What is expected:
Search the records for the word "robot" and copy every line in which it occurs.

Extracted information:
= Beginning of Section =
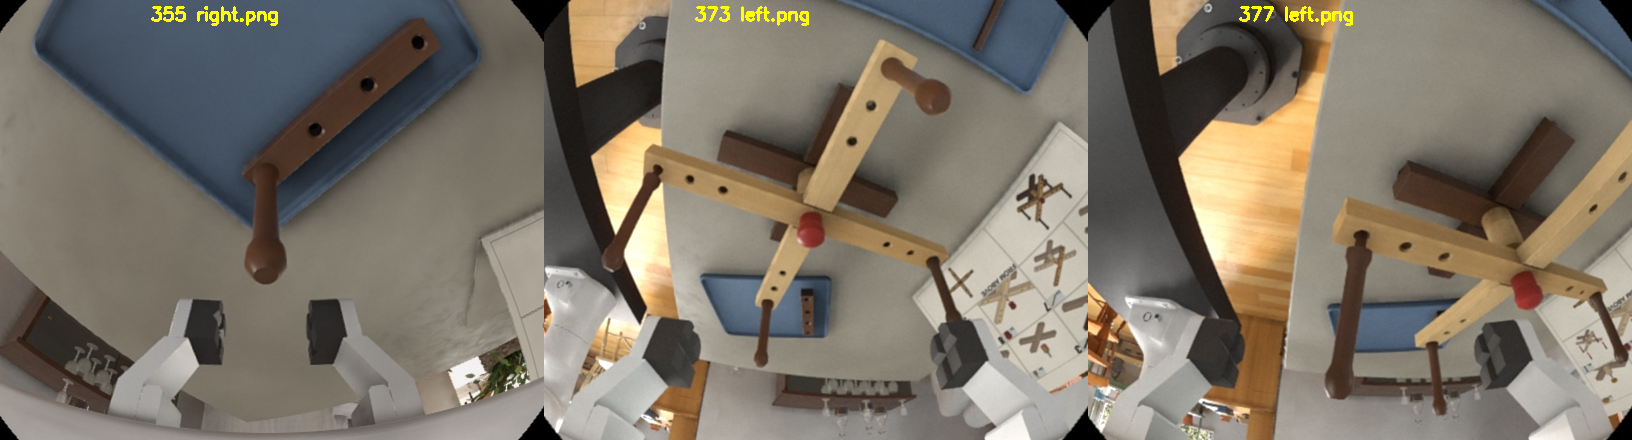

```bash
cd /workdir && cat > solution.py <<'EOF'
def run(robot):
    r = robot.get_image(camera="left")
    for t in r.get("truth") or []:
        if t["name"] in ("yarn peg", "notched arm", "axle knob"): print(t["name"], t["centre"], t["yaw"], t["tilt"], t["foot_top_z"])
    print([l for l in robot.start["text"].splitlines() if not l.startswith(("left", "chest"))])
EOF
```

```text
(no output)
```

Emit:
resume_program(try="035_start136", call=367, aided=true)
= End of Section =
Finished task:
def run(robot):
    r = robot.get_image(camera="left")
    print([l for l in robot.start["text"].splitlines() if not l.startswith(("left", "chest"))])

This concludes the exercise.